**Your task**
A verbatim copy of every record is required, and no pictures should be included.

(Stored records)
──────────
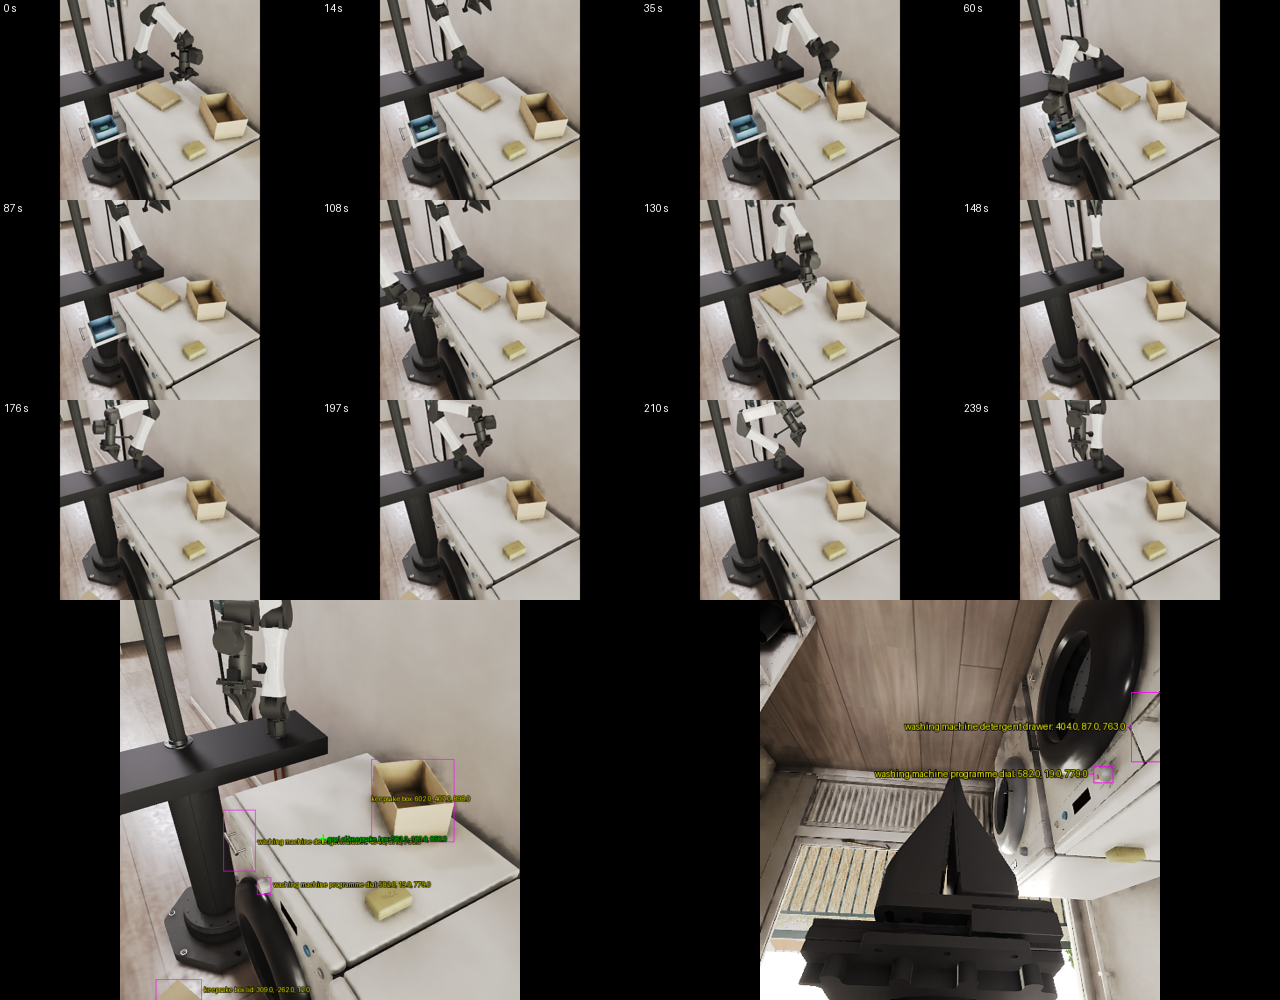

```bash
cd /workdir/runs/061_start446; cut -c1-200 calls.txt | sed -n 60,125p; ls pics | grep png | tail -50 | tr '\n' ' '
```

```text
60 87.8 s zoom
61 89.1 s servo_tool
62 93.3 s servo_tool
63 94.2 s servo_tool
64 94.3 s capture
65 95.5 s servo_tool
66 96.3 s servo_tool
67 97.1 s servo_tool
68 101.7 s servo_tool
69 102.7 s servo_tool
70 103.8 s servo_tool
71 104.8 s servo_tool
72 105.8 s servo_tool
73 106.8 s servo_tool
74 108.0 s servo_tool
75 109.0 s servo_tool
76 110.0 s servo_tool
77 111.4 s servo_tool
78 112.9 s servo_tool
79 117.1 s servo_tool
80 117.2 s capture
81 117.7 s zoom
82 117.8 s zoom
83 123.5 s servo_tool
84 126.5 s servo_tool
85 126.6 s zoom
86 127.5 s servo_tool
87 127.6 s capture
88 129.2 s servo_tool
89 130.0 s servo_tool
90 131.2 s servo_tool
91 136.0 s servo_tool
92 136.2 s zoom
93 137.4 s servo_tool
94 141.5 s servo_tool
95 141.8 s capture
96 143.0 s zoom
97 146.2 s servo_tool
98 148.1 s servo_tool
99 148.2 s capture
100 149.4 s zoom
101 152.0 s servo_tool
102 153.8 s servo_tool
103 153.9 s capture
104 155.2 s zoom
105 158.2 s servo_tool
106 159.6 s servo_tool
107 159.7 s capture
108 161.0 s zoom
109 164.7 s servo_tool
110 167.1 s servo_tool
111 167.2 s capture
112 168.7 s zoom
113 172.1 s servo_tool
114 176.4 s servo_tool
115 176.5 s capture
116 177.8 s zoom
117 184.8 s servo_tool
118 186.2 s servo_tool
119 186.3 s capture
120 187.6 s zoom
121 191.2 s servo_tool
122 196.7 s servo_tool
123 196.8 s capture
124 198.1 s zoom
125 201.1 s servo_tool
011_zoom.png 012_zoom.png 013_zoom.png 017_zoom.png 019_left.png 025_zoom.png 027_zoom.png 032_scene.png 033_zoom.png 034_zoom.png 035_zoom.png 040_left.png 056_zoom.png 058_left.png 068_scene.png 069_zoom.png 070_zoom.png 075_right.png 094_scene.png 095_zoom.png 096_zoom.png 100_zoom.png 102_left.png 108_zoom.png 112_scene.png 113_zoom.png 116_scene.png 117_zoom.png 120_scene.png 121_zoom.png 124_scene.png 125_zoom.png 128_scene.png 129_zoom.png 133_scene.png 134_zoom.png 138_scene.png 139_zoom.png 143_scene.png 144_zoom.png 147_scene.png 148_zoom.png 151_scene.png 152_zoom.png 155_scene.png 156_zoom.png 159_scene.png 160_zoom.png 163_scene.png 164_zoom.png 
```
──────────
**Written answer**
```bash
cd /workdir/runs/061_start446; cut -c1-200 calls.txt | sed -n 60,125p; ls pics | grep png | tail -50 | tr '\n' ' '
```

```text
60 87.8 s zoom
61 89.1 s servo_tool
62 93.3 s servo_tool
63 94.2 s servo_tool
64 94.3 s capture
65 95.5 s servo_tool
66 96.3 s servo_tool
67 97.1 s servo_tool
68 101.7 s servo_tool
69 102.7 s servo_tool
70 103.8 s servo_tool
71 104.8 s servo_tool
72 105.8 s servo_tool
73 106.8 s servo_tool
74 108.0 s servo_tool
75 109.0 s servo_tool
76 110.0 s servo_tool
77 111.4 s servo_tool
78 112.9 s servo_tool
79 117.1 s servo_tool
80 117.2 s capture
81 117.7 s zoom
82 117.8 s zoom
83 123.5 s servo_tool
84 126.5 s servo_tool
85 126.6 s zoom
86 127.5 s servo_tool
87 127.6 s capture
88 129.2 s servo_tool
89 130.0 s servo_tool
90 131.2 s servo_tool
91 136.0 s servo_tool
92 136.2 s zoom
93 137.4 s servo_tool
94 141.5 s servo_tool
95 141.8 s capture
96 143.0 s zoom
97 146.2 s servo_tool
98 148.1 s servo_tool
99 148.2 s capture
100 149.4 s zoom
101 152.0 s servo_tool
102 153.8 s servo_tool
103 153.9 s capture
104 155.2 s zoom
105 158.2 s servo_tool
106 159.6 s servo_tool
107 159.7 s capture
108 161.0 s zoom
109 164.7 s servo_tool
110 167.1 s servo_tool
111 167.2 s capture
112 168.7 s zoom
113 172.1 s servo_tool
114 176.4 s servo_tool
115 176.5 s capture
116 177.8 s zoom
117 184.8 s servo_tool
118 186.2 s servo_tool
119 186.3 s capture
120 187.6 s zoom
121 191.2 s servo_tool
122 196.7 s servo_tool
123 196.8 s capture
124 198.1 s zoom
125 201.1 s servo_tool
011_zoom.png 012_zoom.png 013_zoom.png 017_zoom.png 019_left.png 025_zoom.png 027_zoom.png 032_scene.png 033_zoom.png 034_zoom.png 035_zoom.png 040_left.png 056_zoom.png 058_left.png 068_scene.png 069_zoom.png 070_zoom.png 075_right.png 094_scene.png 095_zoom.png 096_zoom.png 100_zoom.png 102_left.png 108_zoom.png 112_scene.png 113_zoom.png 116_scene.png 117_zoom.png 120_scene.png 121_zoom.png 124_scene.png 125_zoom.png 128_scene.png 129_zoom.png 133_scene.png 134_zoom.png 138_scene.png 139_zoom.png 143_scene.png 144_zoom.png 147_scene.png 148_zoom.png 151_scene.png 152_zoom.png 155_scene.png 156_zoom.png 159_scene.png 160_zoom.png 163_scene.png 164_zoom.png 
```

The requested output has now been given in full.